Honduras Crackdown

Even were the Honduran coup legal, this probably is not:

Rosamaria Valeriano Flores was returning home from a visit to a public health clinic and found herself in a crowd of people dispersing from a demonstration in support of the ousted president, Manuel Zelaya. As she crossed the central square of the Honduran capital, a group of soldiers and police officers pushed her to the ground and beat her with their truncheons.

She said the men kicked out most of her top teeth, broke her ribs and split open her head. “A policeman spit in my face and said, ‘You will die,’ ” she said, adding that the attack stopped when a police officer shouted at the men that they would kill her.

Ms. Valeriano, 39, was sitting in the office of a Tegucigalpa human rights group last week, speaking about the assault, which took place on Aug. 12. As she told her story, mumbling to hide her missing teeth, she pointed to a scar on her scalp and to her still-sore left ribs.

Since Mr. Zelaya was removed in a June 28 coup, security forces have tried to halt opposition with beatings and mass arrests, human rights groups say. Eleven people have been killed since the coup, according to the Committee for Families of the Disappeared and Detainees in Honduras, or Cofadeh.

The number of violations and their intensity has increased since Mr. Zelaya secretly returned to Honduras two weeks ago, taking refuge at the Brazilian Embassy, human rights groups say.

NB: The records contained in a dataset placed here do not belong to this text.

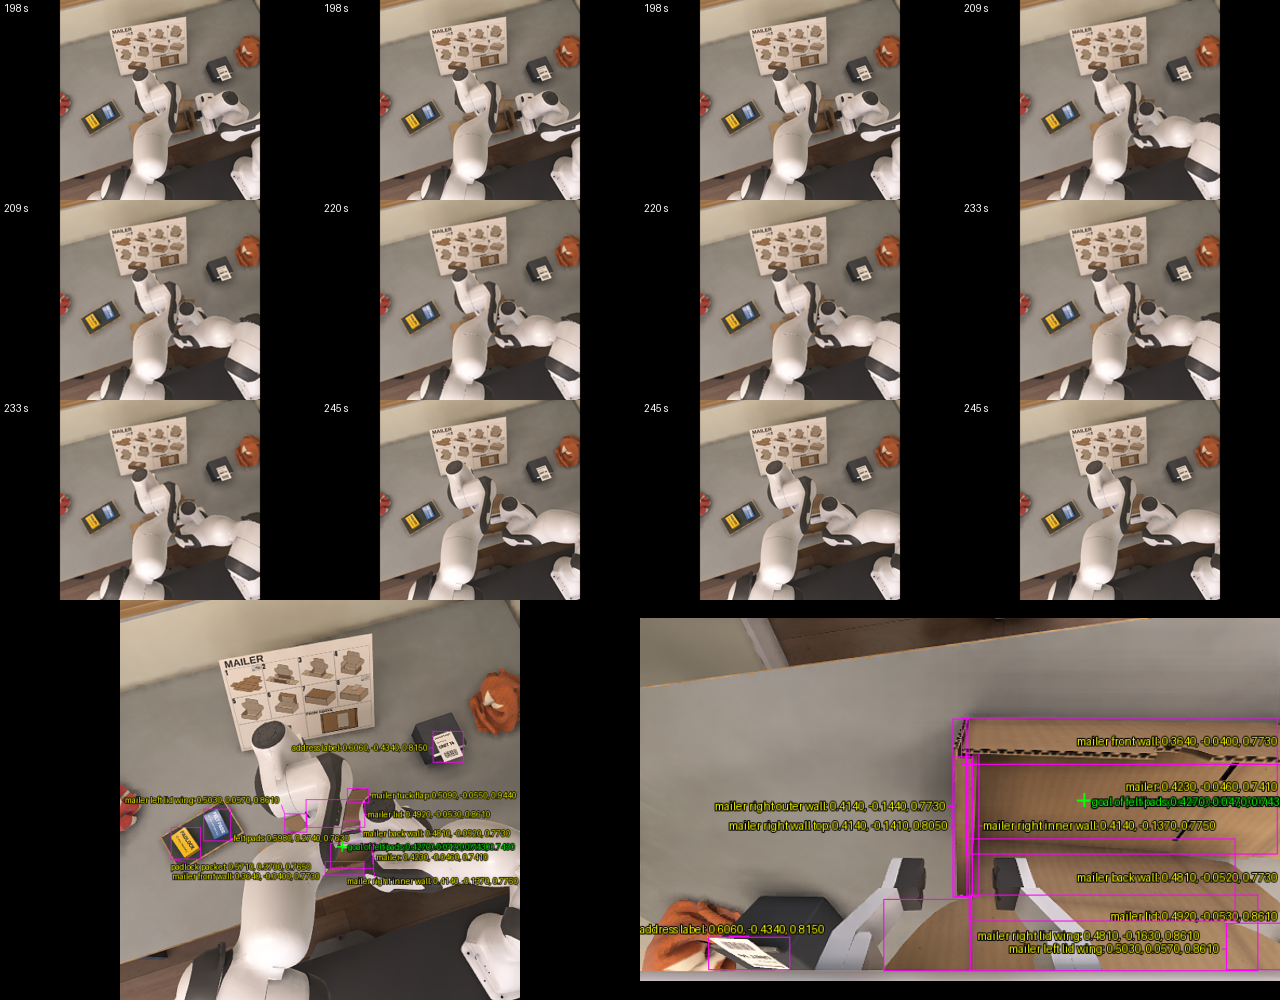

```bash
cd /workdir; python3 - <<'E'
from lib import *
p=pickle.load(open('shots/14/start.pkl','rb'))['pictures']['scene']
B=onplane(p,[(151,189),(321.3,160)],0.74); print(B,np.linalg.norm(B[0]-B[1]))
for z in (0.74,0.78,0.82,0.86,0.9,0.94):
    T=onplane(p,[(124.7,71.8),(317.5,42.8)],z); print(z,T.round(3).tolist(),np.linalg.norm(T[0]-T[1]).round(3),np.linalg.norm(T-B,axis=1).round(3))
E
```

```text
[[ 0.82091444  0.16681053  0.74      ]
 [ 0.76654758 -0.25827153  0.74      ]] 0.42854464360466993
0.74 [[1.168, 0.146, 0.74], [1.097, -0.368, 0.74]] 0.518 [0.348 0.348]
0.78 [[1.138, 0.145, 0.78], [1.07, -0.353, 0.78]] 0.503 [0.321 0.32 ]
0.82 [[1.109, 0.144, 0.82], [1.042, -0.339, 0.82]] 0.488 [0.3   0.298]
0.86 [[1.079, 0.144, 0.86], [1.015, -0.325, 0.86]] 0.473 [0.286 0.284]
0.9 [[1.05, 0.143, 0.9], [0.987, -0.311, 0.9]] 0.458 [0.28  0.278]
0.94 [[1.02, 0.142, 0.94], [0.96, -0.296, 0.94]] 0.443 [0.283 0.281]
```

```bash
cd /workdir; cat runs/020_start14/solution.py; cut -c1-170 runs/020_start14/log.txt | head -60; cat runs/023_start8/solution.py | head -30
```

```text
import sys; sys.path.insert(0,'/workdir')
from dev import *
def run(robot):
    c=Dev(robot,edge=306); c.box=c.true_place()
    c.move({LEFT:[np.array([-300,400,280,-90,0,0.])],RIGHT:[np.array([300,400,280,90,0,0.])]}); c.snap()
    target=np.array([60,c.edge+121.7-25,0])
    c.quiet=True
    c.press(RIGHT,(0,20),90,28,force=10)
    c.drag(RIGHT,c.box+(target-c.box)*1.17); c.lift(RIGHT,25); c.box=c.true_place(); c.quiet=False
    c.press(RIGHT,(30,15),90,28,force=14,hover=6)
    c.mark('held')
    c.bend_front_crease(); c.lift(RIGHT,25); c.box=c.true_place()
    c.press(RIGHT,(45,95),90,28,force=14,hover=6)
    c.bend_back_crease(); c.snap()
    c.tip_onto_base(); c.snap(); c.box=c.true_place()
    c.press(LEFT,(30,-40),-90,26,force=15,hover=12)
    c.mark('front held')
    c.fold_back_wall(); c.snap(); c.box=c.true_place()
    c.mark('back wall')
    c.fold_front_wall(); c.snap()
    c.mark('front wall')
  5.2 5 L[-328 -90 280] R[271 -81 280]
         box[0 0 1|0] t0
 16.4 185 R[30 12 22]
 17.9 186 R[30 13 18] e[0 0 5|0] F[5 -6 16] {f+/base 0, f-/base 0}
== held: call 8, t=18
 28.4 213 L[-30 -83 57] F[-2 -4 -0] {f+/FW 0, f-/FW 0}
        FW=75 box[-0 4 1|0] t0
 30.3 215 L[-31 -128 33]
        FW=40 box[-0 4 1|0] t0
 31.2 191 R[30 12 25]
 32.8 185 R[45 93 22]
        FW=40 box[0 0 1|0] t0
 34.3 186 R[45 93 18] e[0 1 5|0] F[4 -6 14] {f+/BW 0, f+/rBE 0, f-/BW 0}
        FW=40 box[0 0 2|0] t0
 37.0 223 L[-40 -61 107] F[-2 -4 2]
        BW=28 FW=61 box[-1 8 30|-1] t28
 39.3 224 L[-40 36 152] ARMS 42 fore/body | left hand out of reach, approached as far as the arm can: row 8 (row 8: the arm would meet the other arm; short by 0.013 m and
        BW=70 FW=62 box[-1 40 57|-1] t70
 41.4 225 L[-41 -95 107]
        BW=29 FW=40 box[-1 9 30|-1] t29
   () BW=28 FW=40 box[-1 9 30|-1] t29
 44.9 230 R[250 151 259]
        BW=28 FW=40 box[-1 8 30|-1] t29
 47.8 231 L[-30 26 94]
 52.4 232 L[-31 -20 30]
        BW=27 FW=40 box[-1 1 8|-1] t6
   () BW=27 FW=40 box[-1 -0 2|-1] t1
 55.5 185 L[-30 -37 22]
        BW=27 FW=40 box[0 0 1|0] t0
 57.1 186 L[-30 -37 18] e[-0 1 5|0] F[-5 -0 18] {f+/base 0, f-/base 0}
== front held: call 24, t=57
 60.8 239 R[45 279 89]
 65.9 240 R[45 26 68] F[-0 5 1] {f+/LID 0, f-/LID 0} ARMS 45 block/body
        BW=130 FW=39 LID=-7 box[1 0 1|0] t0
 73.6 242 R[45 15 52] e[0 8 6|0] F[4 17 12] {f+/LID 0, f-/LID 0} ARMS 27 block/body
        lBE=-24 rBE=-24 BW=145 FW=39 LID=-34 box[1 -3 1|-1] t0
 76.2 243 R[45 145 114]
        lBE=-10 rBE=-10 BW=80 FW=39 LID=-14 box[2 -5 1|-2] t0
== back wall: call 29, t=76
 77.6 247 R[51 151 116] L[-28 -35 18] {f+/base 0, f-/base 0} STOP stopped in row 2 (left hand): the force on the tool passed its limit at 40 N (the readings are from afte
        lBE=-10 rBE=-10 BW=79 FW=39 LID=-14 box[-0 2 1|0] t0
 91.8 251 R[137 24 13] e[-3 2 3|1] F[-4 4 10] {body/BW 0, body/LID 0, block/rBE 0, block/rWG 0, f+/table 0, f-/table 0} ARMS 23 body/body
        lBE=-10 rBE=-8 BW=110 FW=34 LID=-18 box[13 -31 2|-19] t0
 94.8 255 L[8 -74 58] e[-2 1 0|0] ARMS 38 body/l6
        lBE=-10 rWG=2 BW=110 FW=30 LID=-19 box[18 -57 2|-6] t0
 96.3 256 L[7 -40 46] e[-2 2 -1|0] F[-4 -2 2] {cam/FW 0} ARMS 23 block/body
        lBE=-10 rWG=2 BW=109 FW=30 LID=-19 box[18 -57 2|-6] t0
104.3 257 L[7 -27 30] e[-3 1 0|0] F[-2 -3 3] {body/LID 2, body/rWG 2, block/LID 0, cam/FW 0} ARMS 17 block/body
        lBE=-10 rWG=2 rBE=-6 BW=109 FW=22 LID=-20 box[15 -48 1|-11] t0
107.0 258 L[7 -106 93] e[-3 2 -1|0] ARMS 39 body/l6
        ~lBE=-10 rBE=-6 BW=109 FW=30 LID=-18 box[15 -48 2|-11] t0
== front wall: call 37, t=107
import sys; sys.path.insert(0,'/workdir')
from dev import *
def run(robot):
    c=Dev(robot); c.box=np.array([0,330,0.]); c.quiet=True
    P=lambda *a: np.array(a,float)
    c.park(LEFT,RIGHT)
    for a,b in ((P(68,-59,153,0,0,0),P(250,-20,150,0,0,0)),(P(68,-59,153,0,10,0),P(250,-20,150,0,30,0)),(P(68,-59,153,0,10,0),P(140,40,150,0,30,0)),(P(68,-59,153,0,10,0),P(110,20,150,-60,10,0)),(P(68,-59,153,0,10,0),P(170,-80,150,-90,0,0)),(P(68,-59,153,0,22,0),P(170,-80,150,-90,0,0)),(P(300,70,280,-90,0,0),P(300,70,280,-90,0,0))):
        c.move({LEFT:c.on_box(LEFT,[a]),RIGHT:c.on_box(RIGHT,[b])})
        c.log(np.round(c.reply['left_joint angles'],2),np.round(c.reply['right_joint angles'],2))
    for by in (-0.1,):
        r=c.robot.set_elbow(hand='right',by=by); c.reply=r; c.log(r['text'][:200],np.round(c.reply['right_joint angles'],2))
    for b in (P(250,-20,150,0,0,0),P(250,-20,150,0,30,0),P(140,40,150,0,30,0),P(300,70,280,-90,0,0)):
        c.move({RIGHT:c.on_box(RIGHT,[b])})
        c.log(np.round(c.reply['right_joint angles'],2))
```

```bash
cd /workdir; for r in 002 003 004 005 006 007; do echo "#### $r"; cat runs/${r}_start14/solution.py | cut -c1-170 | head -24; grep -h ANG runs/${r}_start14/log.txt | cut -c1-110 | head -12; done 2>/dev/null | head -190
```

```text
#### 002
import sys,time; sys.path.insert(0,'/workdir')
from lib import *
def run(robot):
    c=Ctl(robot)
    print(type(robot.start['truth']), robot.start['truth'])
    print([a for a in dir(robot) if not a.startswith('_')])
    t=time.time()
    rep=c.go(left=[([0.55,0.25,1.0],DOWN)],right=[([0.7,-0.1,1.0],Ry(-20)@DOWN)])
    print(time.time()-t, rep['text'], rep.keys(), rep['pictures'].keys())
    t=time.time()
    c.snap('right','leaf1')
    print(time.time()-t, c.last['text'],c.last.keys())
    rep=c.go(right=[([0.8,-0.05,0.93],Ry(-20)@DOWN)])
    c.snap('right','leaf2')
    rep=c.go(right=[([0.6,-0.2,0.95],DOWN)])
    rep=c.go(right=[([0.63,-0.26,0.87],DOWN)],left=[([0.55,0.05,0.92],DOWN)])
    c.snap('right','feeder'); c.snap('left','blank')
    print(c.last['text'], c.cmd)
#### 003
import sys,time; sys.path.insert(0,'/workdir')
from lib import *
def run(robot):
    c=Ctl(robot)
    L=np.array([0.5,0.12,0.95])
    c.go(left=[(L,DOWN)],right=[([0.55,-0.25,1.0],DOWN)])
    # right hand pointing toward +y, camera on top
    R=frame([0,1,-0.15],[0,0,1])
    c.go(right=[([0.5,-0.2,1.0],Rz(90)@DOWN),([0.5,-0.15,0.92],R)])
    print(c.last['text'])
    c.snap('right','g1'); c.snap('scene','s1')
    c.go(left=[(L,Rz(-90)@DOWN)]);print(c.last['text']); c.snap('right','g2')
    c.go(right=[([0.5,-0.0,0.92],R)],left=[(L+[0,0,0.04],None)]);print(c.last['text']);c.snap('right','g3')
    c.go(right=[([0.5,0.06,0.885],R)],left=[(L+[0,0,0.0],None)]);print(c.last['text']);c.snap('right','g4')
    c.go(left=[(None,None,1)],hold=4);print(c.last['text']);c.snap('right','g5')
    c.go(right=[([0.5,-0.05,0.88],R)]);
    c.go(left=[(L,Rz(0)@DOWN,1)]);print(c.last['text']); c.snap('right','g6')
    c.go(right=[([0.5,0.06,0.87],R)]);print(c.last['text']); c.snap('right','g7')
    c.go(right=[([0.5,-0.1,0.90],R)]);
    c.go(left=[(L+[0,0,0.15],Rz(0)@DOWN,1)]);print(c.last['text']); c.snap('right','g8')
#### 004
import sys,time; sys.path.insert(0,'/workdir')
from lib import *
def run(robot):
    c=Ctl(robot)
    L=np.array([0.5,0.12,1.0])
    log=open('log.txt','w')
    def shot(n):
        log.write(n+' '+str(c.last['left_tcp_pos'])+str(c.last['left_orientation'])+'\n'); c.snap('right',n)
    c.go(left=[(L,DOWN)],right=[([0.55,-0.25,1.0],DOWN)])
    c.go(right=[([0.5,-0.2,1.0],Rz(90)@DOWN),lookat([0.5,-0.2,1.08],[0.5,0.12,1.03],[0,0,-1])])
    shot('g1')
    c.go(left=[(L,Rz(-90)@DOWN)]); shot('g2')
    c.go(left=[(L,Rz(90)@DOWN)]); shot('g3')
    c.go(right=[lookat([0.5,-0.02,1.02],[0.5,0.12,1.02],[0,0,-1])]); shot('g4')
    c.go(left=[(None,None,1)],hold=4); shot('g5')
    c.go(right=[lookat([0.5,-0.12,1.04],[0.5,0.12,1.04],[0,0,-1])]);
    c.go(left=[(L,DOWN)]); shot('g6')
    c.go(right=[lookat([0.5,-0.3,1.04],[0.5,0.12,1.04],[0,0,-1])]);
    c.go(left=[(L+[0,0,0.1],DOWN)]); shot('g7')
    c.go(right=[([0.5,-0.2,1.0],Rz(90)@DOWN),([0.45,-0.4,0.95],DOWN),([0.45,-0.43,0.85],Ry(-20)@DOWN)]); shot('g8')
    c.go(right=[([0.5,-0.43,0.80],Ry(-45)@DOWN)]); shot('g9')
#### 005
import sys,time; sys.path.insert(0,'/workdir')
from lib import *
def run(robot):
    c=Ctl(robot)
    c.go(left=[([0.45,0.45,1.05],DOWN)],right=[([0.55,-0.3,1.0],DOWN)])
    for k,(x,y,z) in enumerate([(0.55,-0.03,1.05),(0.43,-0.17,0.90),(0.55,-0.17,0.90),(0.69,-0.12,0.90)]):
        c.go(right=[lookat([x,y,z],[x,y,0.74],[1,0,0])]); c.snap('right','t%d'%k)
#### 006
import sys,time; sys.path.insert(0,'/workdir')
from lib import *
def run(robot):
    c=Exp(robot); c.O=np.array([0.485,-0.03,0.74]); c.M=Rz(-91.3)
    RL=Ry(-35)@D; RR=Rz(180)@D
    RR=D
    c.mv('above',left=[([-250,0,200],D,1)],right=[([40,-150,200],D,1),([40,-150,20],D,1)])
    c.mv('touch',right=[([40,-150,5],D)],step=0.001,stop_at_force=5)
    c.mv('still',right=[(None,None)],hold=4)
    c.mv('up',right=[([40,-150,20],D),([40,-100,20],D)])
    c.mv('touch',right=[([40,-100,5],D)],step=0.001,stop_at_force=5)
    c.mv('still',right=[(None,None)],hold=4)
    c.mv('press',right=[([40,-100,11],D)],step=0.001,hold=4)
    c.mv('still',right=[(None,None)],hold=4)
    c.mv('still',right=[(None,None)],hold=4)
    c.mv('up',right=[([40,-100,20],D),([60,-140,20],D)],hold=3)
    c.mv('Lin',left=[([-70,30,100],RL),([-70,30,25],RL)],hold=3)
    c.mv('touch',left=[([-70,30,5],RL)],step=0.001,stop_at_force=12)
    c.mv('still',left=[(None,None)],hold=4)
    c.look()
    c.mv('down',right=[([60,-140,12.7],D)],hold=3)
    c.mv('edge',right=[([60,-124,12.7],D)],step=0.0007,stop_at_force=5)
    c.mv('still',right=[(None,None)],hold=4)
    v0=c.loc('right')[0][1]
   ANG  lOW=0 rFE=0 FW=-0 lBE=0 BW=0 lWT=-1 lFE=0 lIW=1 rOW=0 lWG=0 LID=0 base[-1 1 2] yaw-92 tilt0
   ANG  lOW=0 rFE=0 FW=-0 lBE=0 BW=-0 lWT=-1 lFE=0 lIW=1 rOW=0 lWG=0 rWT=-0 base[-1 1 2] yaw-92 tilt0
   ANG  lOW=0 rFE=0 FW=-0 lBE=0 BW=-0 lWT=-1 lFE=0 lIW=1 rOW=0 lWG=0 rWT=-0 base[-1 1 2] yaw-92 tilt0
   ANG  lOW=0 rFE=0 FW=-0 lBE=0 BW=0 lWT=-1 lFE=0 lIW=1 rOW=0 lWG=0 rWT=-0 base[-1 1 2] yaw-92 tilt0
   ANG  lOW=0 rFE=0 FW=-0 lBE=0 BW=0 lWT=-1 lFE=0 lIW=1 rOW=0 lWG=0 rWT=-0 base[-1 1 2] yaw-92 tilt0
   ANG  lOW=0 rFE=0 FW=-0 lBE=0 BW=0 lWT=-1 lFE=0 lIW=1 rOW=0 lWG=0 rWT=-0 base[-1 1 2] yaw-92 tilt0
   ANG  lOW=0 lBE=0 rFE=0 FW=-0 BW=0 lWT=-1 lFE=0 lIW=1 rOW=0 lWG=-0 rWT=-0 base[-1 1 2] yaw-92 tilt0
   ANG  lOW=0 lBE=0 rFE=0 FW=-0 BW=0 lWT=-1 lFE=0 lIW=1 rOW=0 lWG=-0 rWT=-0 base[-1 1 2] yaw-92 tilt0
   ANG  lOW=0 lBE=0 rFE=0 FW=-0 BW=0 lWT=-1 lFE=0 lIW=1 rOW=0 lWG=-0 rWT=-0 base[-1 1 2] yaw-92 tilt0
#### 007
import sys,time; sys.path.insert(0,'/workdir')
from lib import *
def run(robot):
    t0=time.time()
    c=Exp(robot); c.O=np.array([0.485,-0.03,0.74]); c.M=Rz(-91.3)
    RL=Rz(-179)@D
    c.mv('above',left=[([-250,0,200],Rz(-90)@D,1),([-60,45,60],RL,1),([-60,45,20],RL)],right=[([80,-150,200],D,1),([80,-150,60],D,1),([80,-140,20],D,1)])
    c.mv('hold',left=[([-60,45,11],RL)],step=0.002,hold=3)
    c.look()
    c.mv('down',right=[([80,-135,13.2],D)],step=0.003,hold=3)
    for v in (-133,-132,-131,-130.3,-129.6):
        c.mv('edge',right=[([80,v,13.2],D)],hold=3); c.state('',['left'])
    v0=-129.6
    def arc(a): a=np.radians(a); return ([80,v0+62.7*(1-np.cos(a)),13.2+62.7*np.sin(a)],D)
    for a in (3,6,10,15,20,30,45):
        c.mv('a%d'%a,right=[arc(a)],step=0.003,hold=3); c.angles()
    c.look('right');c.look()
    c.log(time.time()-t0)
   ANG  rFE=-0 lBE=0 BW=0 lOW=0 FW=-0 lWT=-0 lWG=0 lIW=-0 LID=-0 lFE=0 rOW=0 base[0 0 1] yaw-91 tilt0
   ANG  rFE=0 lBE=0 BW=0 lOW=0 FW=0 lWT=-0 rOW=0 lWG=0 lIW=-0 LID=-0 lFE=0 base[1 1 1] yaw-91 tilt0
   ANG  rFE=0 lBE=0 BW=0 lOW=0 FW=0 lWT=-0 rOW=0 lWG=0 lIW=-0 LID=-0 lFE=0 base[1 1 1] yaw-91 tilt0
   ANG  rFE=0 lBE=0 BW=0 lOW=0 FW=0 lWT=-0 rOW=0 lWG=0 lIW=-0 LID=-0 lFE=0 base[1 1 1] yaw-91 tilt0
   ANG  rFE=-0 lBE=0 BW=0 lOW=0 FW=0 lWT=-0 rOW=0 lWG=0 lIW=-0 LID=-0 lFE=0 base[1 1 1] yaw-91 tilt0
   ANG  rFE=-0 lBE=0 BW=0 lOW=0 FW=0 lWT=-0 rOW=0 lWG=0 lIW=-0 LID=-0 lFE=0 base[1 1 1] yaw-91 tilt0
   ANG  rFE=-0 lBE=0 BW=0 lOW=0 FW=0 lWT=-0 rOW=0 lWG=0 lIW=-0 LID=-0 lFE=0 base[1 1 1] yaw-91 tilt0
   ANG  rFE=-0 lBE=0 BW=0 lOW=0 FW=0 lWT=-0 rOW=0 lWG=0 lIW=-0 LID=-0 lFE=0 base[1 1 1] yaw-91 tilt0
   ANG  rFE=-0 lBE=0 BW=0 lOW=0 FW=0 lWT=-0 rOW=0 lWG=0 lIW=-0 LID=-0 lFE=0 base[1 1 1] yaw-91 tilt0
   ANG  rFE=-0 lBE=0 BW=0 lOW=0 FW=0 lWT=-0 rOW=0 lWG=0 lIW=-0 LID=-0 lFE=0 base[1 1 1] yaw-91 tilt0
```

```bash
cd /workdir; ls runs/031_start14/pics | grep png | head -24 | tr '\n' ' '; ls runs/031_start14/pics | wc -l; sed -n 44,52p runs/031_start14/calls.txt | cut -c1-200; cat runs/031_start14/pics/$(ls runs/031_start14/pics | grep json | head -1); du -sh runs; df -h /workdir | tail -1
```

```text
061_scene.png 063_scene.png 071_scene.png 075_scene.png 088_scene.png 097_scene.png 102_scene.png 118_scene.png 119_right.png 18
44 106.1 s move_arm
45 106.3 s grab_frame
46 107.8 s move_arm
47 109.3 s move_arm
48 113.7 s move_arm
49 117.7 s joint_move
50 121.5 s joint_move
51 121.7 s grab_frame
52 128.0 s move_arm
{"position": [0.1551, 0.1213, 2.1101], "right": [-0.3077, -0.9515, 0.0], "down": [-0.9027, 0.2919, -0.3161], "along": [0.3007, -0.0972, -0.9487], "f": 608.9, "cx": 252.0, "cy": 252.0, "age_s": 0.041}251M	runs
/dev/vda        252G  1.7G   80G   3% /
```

If they coup plotters are trying to sway world opinion, hiring armies of lobbyists isn’t going to help when these sorts of stories get out.

Jonathan Adler cites to the hack James Kirchick, who in turn points to a report by the Law Library of Congress that supposedly finds that the coup was legal:

In conclusion, the report, which was prepared by the Congressional Research Service’s Senior Foreign Law Specialist, determines “that the judicial and legislative branches applied constitutional and statutory law in the case against President Zelaya in a manner that was judged by the Honduran authorities from both branches of the government to be in accordance with the Honduran legal system.”

So in other words, according to the Honduran legislative and judiciary branches, the Honduran legislative and judiciary branches behaved in a legal manner in deposing Zelaya from office. And according to the Bush administration, everything the Bush administration did in the war on terror was legal. If the critics of a policy of non-praise of the coup plotters are looking for evidence to bolster their arguments, they should really try to do better than this.

Snark aside, I do agree with Adler that if Koh has authored a memo for the State Dept. that reaches a different conclusion, and the Obama administration is relying upon that conclusion to guide their policy towards Honduras to any degree, then yes they should let us see that memo, if only so I may use it to further highlight the ridiculous-ness of right-wing critics of the Obama administration.